Bookcover 美しい夏 (岩波文庫) [a]
パヴェーゼ / 岩波書店 / 2006-10-17
素晴らしい小説ですっかり引き込まれているんだけど,あまりに引き込まれてしまい,登場人物の悲劇につきあうのが辛くなり,頁を開く気にならない,ということがたまにある。この本がそうであった。
 このままだと読みかけのまま夏が終わってしまうと思い,会社の近所にある小さな神社の軒下に腰を下ろし,時々白い雲を見上げて深呼吸しながら一気に読み終えた。いやあ,しんどい物語であった。あの馬鹿みたいに青い空,しばらく忘れられそうにない。
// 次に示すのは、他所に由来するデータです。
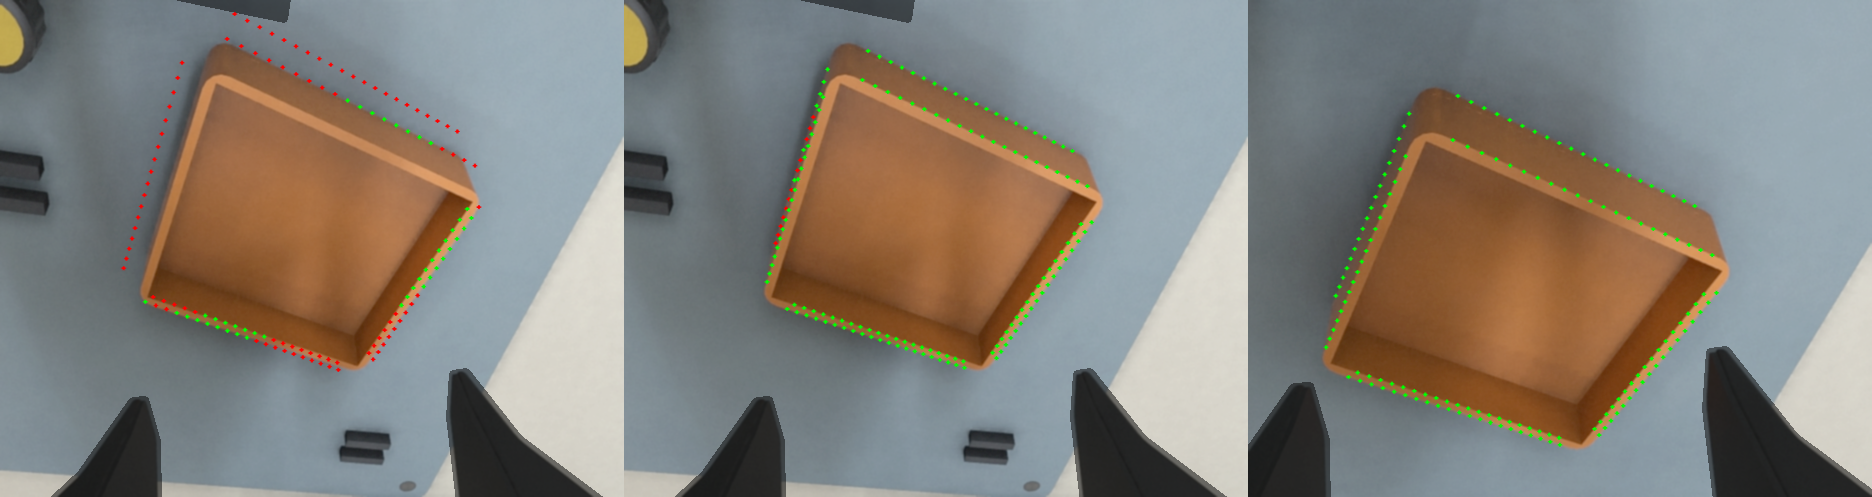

Bookcover シェイクスピア全集21 アントニーとクレオパトラ (ちくま文庫) [a]
W. シェイクスピア / 筑摩書房 / 2011-08-09
アントニーとクレオパトラは,愛と不信の間を振り子のように揺れながら,手を取り合うようにして破滅へと進んでいく。細かいところはよくわからないが(なにせ長い戯曲なのだ),理解できる範囲では面白かった。
 そういえば,この本にもこんな印象深い台詞が出てくる。目前に迫る死を悟りつつあるアントニーが従僕に語る場面。「どうかするとある雲が龍に見えてきたりする,ひとつの霧のかたまりが雲かライオンのようだったり,塔のある城塞,空に張り出す絶頂の頂,峰が二股に別れた山,木々の生い茂る青い岬などに見え,それが下界に向かってうなずき,大気の流れによって人の目をあざむく。お前も見たことがあるだろう? あれは夜の闇の到来を告げる華麗な野外劇だ」「はい,陛下」「いま馬だったものが,そう思う間もなくちぎれ雲にまぎれておぼろになってしまう。水に注がれた水のように」「そうですね,陛下」 「いいやつだな,エーロス,いまお前の将軍はちょうどそういうものなのだ。俺はいまアントニーだが,目に見えるこの形を保つことはできないのだよ」

Bookcover 絆回廊 新宿鮫Ⅹ [a]
大沢在昌 / 光文社 / 2011-06-03
「新宿署の鮫島ダ」(←ぜひ舘ひろしのモゴモゴした声で)でおなじみの人気シリーズ,5年ぶりの新刊。このたびは大鹿マロイを思わせる大男が新宿にやって参ります。
 俺はあまり良い読者ではないもので,このシリーズの最近の数作については全く印象にないのだが,この作品は久々の傑作だと思った。